ER Doctor Sick With Coronavirus: 'Nothing Right Now Is Sustainable'

Dr. Sana Maheshwari, an emergency room doctor in New York City, is sick with COVID-19.

She had been seeing patients with coronavirus-related symptoms since late February, but in the last two weeks, the number of cases coming into her hospital surged.

Around the same time, Maheshwari’s hospital started running low on personal protective equipment (PPE), as did hospitals all around the country. So Maheshwari did what all American medical workers were asked to do last week by the Centers for Disease Control and Prevention.

She began reusing her mask instead of throwing it away after each use like she was taught to do in medical school.

“Honestly, it felt dirty.

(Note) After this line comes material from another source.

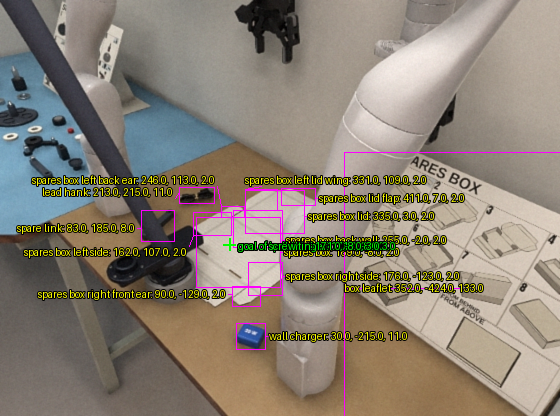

It felt gross,” Maheshwari told HuffPost. “At the end of the day, you’re taking off all the stuff that you were wearing for 12 hours, and you walk out of the hospital feeling really gross.”

Dr. Sana Maheshwari, an emergency room doctor in New York City, is sick with COVID-19. (Courtesy of Dr. Sana Maheshwari)
Dr. Sana Maheshwari, an emergency room doctor in New York City, is sick with COVID-19. (Courtesy of Dr. Sana Maheshwari)

On Monday, Maheshwari, 31, woke up with a fever and tested positive for COVID-19. She’s been quarantined alone at home ever since.

While her symptoms are mild, she has already reached out to her parents to let them know what to do if her health severely deteriorates and she needs to be intubated or placed on a ventilator, as she’s seen in some other healthy 30-year-olds with the virus. Her dad, also a doctor, wanted to pick her up and bring her home to Buffalo where hospitals are less crowded because he worried about her recovery souring while she’s alone. She refused, worried about getting her parents infected, too.

“Things need to change because nothing right now is sustainable with the way it’s going and I don’t see an end near anytime soon,” she said.

Maheshwari, a resident at the hospital, spoke to HuffPost on the condition that the hospital not be identified by name because of policies that prohibit employees from talking to the press.

She can’t say for certain whether she contracted the virus at work, but she had been treating virus-positive patients in a section of her emergency...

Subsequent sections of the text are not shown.